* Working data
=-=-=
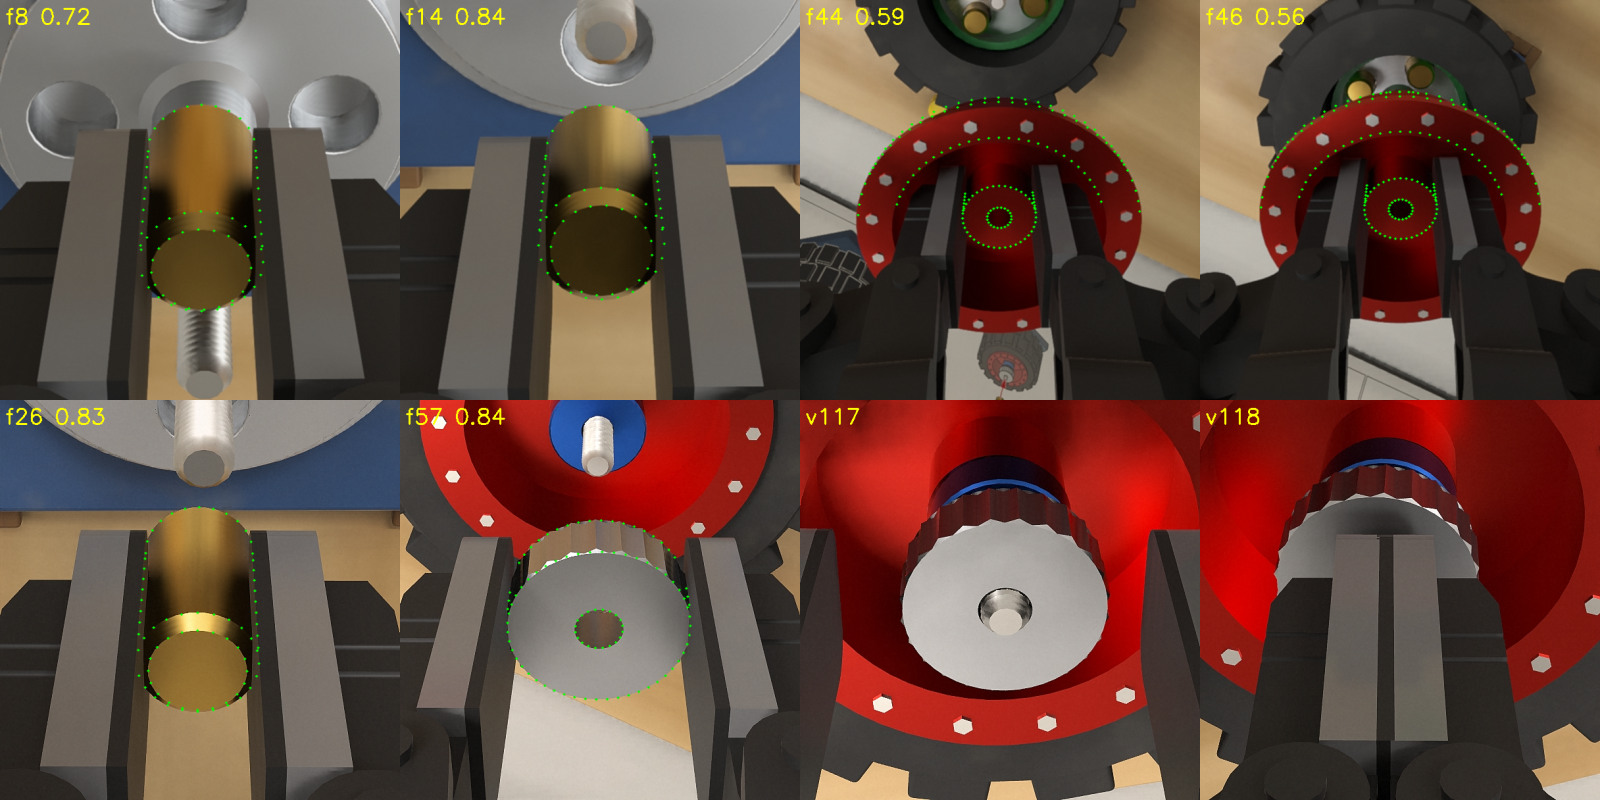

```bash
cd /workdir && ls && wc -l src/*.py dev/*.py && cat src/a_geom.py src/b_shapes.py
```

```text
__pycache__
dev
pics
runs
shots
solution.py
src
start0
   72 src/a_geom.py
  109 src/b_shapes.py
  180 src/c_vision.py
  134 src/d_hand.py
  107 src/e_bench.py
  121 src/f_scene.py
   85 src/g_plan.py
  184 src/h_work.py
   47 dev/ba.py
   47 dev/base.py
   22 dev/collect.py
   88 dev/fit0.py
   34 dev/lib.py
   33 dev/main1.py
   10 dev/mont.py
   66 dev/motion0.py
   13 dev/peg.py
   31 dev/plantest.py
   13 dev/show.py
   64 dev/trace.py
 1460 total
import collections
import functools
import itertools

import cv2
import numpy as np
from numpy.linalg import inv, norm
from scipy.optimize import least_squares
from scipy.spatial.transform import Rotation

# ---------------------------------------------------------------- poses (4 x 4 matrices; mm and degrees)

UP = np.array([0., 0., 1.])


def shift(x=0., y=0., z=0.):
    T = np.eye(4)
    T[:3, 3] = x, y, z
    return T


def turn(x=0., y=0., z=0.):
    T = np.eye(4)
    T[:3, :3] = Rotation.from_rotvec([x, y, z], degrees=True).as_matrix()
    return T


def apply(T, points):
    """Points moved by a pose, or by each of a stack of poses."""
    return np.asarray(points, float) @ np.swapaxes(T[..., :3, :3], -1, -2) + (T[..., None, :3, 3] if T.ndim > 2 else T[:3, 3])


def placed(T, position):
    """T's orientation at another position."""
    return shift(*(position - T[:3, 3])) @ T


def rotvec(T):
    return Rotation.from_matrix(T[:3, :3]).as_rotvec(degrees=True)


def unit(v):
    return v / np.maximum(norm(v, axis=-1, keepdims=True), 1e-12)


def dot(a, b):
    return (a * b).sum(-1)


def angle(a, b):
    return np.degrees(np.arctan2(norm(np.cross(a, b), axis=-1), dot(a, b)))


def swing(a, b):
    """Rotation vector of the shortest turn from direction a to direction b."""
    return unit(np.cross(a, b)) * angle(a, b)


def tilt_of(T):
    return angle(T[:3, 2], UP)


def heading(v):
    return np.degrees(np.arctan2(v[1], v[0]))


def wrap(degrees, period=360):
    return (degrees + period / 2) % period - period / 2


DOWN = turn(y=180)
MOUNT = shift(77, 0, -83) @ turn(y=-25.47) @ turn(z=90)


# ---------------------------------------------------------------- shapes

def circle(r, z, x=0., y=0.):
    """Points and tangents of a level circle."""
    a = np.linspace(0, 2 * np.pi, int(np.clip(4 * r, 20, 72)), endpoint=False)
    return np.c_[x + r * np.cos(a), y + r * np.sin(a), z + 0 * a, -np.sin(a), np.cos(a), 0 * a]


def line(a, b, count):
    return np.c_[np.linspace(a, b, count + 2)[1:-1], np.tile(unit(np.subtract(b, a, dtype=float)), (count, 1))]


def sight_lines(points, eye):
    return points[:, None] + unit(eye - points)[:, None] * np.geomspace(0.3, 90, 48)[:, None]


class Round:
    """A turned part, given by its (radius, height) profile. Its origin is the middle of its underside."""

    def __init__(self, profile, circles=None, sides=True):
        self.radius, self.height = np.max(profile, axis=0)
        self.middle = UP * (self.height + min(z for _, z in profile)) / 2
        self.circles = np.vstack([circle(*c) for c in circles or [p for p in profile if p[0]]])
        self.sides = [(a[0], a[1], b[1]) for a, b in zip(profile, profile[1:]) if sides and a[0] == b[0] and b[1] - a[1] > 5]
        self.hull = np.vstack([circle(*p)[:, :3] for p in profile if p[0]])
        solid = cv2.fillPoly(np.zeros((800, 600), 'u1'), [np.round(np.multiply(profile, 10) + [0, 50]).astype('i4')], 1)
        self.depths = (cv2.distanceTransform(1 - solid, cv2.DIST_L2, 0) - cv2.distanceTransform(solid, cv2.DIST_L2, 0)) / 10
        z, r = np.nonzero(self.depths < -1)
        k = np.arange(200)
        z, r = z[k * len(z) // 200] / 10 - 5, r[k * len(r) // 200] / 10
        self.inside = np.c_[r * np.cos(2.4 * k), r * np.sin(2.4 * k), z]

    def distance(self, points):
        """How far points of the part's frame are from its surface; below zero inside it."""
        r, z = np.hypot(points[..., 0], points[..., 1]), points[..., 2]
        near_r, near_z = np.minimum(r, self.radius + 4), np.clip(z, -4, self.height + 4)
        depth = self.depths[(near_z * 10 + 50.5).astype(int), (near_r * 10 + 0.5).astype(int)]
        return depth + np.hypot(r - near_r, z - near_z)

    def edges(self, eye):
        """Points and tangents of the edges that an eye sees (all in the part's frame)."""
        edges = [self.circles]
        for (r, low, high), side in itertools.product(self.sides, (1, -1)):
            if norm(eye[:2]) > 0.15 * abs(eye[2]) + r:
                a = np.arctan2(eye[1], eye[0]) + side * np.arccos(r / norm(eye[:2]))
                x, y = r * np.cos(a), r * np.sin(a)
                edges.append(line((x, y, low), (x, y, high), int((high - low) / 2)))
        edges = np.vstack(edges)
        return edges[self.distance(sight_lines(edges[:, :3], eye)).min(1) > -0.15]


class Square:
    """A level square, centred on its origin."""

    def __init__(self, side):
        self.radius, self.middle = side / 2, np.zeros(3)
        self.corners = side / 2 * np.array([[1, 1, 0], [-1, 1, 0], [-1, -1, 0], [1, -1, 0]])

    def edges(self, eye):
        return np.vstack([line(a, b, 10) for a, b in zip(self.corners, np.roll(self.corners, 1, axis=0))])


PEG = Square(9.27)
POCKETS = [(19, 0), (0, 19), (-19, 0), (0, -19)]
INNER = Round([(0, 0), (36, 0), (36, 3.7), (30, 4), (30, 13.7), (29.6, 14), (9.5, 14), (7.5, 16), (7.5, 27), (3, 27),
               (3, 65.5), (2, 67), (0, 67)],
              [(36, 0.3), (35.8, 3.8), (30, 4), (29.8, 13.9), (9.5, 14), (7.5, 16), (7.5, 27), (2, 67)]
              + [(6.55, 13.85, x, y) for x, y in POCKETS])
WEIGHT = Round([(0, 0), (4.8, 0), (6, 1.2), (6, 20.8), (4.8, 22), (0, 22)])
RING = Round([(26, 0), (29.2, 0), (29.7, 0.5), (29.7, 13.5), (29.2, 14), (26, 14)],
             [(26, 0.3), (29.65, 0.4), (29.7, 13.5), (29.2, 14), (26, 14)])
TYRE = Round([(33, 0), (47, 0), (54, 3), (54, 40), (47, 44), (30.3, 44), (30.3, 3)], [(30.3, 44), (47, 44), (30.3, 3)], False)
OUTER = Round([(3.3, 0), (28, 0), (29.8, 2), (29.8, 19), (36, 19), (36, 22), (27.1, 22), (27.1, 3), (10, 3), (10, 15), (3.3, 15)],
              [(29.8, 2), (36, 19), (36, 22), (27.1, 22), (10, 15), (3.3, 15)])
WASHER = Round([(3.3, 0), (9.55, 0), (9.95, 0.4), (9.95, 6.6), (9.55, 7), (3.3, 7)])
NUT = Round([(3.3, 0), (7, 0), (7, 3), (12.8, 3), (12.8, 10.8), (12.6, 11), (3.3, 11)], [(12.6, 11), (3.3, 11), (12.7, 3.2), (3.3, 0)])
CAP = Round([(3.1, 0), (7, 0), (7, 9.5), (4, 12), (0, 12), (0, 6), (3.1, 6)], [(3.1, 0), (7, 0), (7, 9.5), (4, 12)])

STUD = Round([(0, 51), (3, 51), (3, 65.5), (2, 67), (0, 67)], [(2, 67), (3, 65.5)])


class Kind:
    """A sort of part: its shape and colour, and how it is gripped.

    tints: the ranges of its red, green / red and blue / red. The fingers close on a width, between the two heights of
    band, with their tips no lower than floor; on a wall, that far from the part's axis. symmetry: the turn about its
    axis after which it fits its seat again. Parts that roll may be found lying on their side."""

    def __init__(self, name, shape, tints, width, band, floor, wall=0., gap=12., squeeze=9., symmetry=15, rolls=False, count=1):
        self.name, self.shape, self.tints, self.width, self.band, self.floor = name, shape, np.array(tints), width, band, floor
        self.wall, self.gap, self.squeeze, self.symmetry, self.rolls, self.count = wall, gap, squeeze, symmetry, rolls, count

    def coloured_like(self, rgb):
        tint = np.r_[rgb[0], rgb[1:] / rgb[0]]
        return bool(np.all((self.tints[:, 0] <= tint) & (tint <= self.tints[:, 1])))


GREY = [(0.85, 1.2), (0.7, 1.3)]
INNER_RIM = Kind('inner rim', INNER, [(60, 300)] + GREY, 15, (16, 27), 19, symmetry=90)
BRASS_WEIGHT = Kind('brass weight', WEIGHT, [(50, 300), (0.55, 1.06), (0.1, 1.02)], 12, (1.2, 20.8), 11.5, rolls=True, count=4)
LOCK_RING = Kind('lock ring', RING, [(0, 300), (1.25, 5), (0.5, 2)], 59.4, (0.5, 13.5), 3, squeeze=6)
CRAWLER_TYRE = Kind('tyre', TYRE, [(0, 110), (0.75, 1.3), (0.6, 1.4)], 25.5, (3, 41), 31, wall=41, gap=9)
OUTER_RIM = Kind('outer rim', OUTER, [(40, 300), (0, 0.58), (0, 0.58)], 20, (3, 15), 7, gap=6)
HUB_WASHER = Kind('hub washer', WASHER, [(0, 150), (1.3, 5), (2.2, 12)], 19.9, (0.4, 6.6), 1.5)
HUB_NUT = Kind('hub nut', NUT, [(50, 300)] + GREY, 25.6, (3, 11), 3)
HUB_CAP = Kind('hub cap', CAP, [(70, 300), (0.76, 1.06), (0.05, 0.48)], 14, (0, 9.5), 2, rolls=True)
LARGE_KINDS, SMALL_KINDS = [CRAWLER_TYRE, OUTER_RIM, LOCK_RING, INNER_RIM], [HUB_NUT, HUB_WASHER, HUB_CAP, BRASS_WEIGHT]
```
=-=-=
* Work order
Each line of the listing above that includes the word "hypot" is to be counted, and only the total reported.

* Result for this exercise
2